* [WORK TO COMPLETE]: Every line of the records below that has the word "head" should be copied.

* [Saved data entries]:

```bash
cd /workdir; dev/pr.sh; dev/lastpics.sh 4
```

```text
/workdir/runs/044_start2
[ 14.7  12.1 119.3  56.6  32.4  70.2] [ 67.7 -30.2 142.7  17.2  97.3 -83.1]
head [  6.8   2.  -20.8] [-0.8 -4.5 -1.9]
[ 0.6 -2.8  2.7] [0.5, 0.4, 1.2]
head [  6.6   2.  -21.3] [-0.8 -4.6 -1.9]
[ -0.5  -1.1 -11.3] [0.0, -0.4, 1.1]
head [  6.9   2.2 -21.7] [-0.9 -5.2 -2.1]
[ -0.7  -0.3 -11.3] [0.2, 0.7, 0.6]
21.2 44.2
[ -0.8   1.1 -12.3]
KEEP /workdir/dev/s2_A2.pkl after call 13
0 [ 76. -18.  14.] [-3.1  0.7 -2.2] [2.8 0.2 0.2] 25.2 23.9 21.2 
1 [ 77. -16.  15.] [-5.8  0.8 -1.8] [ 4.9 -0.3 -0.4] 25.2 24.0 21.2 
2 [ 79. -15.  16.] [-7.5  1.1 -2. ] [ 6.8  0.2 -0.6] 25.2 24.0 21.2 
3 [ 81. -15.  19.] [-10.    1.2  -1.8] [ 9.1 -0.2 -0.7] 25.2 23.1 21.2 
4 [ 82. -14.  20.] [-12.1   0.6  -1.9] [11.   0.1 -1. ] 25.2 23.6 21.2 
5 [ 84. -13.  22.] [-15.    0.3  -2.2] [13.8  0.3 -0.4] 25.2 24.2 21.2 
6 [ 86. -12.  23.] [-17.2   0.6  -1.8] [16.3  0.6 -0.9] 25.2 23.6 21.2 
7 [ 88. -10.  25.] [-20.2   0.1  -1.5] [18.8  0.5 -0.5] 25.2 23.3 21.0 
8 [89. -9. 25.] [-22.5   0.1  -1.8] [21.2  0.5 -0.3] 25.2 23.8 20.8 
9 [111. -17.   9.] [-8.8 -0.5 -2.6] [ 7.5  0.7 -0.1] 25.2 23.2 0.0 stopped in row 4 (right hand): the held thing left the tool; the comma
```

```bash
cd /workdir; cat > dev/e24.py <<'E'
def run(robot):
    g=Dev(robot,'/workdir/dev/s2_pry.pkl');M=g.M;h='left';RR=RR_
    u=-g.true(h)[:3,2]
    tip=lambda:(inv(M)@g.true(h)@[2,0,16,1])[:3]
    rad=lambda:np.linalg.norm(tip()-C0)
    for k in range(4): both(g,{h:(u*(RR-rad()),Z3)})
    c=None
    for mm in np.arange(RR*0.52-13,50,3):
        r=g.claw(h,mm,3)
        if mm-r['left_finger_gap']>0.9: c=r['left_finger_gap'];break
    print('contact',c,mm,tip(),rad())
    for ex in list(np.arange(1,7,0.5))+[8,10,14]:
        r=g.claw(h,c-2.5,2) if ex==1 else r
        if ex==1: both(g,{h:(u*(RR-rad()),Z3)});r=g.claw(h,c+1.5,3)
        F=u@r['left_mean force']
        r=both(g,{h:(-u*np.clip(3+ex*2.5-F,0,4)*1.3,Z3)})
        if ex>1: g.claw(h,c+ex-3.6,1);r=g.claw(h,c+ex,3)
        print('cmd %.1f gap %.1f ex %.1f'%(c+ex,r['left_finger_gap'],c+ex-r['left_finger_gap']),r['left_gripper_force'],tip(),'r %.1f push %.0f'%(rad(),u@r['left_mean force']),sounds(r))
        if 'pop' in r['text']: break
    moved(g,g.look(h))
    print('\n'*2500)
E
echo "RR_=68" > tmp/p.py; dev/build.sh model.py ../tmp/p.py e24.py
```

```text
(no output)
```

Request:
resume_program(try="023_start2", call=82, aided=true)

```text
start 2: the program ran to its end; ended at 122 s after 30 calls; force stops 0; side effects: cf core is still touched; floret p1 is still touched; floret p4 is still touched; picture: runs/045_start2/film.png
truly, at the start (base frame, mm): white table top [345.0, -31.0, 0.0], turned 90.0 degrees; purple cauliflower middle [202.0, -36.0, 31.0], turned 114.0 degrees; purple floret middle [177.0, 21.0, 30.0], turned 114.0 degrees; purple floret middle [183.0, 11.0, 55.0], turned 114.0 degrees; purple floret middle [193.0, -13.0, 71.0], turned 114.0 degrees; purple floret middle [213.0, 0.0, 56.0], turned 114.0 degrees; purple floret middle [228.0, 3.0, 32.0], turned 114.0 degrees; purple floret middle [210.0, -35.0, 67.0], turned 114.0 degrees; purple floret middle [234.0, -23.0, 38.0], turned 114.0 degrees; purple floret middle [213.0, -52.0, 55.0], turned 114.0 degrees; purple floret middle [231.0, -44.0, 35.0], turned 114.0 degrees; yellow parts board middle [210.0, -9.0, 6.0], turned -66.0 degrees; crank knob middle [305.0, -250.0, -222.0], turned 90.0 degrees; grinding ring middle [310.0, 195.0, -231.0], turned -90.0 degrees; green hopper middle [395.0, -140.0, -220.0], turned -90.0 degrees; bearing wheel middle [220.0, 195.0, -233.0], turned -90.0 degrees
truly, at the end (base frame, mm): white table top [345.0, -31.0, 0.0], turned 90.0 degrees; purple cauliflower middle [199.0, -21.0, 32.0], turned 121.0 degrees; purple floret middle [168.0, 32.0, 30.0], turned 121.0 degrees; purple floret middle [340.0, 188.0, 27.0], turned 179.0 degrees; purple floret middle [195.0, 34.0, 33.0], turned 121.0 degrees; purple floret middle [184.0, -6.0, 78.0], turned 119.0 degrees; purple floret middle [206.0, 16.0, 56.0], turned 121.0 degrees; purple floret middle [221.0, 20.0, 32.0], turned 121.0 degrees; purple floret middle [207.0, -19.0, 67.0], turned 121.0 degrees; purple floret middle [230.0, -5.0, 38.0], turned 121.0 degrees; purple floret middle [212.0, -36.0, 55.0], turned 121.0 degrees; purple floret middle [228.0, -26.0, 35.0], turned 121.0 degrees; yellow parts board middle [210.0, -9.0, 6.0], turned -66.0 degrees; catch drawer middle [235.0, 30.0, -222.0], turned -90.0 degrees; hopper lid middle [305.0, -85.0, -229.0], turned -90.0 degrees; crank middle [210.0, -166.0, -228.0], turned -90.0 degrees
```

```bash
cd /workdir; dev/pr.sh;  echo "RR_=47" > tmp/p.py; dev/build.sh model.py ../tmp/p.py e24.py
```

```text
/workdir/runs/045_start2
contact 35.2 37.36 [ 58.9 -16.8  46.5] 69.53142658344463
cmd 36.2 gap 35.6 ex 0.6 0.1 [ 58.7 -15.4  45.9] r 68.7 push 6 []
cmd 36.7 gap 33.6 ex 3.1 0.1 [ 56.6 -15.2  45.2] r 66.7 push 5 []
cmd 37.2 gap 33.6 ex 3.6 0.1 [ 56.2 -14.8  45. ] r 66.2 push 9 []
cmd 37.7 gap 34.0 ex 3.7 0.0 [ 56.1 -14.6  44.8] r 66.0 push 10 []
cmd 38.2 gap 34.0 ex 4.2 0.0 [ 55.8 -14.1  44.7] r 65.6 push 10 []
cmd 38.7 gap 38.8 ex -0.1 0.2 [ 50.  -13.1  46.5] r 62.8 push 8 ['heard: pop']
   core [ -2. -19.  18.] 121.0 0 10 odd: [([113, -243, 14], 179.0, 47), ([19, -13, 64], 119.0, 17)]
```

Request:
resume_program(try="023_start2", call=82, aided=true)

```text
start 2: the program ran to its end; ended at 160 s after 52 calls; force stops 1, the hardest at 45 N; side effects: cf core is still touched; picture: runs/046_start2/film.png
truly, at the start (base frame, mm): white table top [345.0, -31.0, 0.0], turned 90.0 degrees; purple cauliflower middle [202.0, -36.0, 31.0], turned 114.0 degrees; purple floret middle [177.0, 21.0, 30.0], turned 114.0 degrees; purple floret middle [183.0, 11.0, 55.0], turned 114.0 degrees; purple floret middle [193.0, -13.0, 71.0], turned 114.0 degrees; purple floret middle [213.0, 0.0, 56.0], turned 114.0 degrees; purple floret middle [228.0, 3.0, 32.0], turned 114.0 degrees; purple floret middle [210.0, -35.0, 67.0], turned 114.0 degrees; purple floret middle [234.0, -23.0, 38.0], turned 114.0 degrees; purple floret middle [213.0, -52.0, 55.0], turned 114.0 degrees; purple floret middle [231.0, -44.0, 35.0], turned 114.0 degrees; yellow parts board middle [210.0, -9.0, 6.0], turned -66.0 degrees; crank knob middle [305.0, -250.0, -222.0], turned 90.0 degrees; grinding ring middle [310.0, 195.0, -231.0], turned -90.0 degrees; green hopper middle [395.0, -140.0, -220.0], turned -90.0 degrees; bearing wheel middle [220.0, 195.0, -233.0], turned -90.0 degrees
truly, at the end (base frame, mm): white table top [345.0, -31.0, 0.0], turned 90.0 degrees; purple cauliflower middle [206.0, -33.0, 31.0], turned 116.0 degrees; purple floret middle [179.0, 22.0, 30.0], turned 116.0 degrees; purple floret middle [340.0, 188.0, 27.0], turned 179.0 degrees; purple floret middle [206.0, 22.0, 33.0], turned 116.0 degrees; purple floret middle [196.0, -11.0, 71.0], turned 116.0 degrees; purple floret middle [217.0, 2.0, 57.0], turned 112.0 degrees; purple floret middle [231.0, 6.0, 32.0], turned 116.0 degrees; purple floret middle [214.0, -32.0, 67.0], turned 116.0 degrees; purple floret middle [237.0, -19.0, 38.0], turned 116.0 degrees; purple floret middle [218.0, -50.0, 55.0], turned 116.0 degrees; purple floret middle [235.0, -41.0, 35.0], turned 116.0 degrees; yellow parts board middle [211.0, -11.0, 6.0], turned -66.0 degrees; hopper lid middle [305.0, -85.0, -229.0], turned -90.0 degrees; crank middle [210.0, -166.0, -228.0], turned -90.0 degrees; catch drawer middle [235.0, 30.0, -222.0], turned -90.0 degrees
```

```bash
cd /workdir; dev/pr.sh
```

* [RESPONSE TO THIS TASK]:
head [  6.8   2.  -20.8] [-0.8 -4.5 -1.9]
head [  6.6   2.  -21.3] [-0.8 -4.6 -1.9]
head [  6.9   2.2 -21.7] [-0.9 -5.2 -2.1]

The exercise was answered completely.